Incidentally, I am really interested in critical readings of the attempts at critical truth-speaking in the halftime performance by Kendrick Lamar, SZA, and Samuel L. Jackson. Link to any good interpretations you’ve found. The only chatter I’ve seen must have had the performance on mute or didn’t understand any of Lamar’s lyrics, because their takeaway was how we shouldn’t let fascists claim the American flag and Lamar was being really subversive by building an American flag out of a Black dance troupe.
Here’s an article by Vicky Osterweil, describing a little party where the most powerful idiots in the world right now are having a great time. “There Is a Room in DC…”
A reminder that the date for the remembrance of Omar Aziz is on February 16, just around the corner! There’s an international call-out for events and activities in support of Syrian anarchists and the continuation of the Syrian revolution!
There’s a webinar about it on the 15th: https://www.blackrosefed.org/aziz-legacy-syria/
And check out the articles from Fifth Estate, Libcom, and the February 16 website, all linked above.
Support this fundraising campaign for an amazing new documentary, A Red Road to the West Bank. This film follows Kanien’kehá:ka filmmaker Clifton Ariwakehte Nicholas as he travels to Palestine, witnessing firsthand the deep parallels between Indigenous struggles in Kanehsatà:ke and the West Bank.
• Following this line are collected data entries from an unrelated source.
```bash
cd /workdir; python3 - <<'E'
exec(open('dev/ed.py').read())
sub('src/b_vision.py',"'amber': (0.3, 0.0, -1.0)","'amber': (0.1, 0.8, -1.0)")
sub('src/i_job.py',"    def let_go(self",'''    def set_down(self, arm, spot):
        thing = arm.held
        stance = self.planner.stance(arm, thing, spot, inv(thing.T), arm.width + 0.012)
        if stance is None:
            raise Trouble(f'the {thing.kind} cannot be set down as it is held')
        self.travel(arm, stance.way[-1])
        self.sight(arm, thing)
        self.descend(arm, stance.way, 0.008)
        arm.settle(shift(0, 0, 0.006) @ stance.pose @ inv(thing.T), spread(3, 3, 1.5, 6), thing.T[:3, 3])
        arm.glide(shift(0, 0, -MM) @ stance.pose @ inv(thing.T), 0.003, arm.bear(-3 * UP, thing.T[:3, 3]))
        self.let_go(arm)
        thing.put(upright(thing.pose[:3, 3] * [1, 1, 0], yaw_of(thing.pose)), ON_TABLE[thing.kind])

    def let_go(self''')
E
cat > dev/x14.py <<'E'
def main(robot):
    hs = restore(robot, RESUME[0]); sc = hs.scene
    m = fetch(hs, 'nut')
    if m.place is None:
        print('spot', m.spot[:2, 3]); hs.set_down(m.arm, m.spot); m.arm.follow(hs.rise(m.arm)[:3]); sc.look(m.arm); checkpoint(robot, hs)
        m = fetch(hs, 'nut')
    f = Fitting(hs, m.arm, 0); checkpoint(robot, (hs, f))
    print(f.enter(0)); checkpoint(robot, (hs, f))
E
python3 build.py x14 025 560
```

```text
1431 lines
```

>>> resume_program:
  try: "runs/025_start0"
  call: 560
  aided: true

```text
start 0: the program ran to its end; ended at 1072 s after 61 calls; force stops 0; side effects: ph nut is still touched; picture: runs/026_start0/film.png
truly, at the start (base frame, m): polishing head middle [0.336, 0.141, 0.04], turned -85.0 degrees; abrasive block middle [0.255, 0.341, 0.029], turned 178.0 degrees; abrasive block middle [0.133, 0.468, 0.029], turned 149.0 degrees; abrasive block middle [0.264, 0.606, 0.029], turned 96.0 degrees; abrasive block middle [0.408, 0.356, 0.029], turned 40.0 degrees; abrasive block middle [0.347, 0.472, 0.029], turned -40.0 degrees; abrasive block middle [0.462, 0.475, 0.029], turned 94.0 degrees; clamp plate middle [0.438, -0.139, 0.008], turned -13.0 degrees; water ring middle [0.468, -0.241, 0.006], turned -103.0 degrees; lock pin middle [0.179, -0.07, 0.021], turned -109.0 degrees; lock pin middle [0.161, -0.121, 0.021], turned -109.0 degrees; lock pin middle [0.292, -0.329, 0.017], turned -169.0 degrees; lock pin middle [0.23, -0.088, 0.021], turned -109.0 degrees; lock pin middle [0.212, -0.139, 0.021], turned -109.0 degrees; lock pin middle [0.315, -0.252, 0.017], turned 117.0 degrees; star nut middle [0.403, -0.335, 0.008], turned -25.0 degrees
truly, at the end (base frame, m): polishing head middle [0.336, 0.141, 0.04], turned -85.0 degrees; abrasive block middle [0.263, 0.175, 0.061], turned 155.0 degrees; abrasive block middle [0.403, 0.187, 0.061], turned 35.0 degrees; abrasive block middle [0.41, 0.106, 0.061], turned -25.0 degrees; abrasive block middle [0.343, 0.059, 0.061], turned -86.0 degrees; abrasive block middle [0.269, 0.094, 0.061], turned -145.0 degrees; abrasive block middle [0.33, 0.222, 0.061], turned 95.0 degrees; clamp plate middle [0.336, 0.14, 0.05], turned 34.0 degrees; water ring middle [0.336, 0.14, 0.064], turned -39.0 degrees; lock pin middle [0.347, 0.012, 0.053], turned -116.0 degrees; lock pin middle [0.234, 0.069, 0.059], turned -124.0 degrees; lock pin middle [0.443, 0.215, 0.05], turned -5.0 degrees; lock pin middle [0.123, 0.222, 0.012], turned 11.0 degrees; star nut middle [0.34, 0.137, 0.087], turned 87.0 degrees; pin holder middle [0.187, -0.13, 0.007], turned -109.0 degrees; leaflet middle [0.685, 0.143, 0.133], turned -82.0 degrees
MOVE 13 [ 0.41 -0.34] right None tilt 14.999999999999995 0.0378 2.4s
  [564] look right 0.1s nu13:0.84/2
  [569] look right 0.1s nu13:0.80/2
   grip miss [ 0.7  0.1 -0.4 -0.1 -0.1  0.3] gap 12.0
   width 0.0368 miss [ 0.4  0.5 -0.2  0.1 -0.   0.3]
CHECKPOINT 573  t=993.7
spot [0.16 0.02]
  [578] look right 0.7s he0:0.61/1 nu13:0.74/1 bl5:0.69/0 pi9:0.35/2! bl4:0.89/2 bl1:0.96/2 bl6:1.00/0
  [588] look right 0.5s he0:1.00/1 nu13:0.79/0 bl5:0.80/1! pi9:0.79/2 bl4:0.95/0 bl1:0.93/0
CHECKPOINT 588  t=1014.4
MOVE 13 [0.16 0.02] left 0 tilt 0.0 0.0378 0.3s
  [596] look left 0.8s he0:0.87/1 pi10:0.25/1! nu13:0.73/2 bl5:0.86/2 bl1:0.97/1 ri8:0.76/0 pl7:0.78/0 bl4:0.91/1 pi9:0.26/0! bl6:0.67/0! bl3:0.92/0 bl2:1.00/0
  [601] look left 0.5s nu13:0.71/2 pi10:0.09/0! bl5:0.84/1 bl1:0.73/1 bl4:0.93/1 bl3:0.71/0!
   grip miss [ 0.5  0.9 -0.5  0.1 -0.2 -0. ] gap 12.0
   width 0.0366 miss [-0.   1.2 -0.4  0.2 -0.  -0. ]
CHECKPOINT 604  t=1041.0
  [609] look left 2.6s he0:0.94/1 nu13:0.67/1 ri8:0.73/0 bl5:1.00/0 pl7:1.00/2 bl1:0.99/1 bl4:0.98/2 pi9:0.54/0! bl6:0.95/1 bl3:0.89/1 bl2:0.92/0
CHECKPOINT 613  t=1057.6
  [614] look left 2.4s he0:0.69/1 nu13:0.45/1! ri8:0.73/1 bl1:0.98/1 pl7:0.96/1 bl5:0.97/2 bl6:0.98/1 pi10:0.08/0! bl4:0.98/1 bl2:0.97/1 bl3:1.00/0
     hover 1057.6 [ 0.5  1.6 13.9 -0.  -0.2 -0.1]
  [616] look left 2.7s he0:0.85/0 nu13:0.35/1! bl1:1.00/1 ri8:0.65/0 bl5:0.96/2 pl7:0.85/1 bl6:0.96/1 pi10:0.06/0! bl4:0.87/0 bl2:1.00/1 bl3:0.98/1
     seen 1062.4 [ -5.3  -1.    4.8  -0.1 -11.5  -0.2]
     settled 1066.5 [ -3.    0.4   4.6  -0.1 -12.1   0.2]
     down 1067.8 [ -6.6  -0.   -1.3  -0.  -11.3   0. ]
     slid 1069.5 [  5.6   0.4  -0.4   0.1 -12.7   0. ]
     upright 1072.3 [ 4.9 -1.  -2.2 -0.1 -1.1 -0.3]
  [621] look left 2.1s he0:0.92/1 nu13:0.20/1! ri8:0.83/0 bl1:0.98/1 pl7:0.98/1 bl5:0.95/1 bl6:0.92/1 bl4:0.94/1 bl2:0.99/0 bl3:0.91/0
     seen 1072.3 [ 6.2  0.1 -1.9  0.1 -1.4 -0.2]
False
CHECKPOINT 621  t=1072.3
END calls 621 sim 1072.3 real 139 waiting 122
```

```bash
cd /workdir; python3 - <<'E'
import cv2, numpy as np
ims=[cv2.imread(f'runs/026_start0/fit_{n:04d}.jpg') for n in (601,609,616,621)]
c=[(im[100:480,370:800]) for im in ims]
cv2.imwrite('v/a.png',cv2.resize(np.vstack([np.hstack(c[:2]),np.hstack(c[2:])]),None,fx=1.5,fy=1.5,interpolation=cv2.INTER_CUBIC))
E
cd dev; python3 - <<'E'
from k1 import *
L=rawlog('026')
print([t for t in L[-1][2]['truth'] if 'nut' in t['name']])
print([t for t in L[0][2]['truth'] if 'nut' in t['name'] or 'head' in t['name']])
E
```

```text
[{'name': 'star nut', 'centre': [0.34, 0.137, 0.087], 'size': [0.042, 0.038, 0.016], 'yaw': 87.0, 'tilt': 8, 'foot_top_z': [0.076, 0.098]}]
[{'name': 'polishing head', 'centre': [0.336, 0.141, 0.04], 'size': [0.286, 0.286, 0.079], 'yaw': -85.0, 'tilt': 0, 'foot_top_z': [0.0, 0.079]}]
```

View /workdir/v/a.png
Here are some links you can check out and share:
Mastodon: https://kolektiva.social/@AmplifierFilms/113928914325532459
PeerTube: https://kolektiva.media/w/jfgC46zAZXm83fS7jnisJh
YouTube:
Instagram:
Facebook: https://www.facebook.com/share/v/14v1uMGVff/
Downloadable trailer for IG/FB Reels: https://we.tl/t-o7s6XkR5yv?trk=TRN_TDL_05
For the zinesters, the distros, and anyone who likes passing on helpful resources: a friend shared these two zines about DIY hormones for gender nonconforming folks
https://littlemouse.fun/zines/transfem.pdf
https://littlemouse.fun/zines/transmasc.pdf
Spread! Use! Transform! Nourish yourself! No one can stop you!
Finally, the situation is really grim for anarchists in Sudan (and those who have been forced to flee Sudan). In the midst of a civil war in which liberated, self-organizing spaces had opened up, they’re now being hunted down by multiple sides. I’m looking for articles or fundraisers that can be publicly shared, and I’ll post them in the comments and on my bluesky when I do.
Until next time, take care of yourselves, and take care of one another,
p
While i love Dean Spade's writing in general, i deeply distrust the approach he promotes in his books when it comes to conflict, in my opinion a central question. I agree with you on the crucial role that relationships play in our political praxis, and also with the point you make that they are sometimes messy, raw. The conflict averse and individualizing approach Spade promotes does not sound like a valid solution that works for everyone. I think Starhawk has done much better work on this topic. Her approach invites conflict, as a given, bound to happen, and instead offers tools for how to deal with them in constructive ways when they do occur (impact vs. intention, mediation, rage circles etc). Whereas Spade by and large seems to suggest to always find fault within oneself. Of course, critical self-reflection is always central, but if we sanitize our conflicts too much, we also miss out on a chance to go much deeper in our relationships. The risk and conflict adverse attitude that often reigns in our circles is a huge problem.
Heaps of gratitude for your words, analysis, keeping it real, and being courageous + resilient amidst it all. Big love.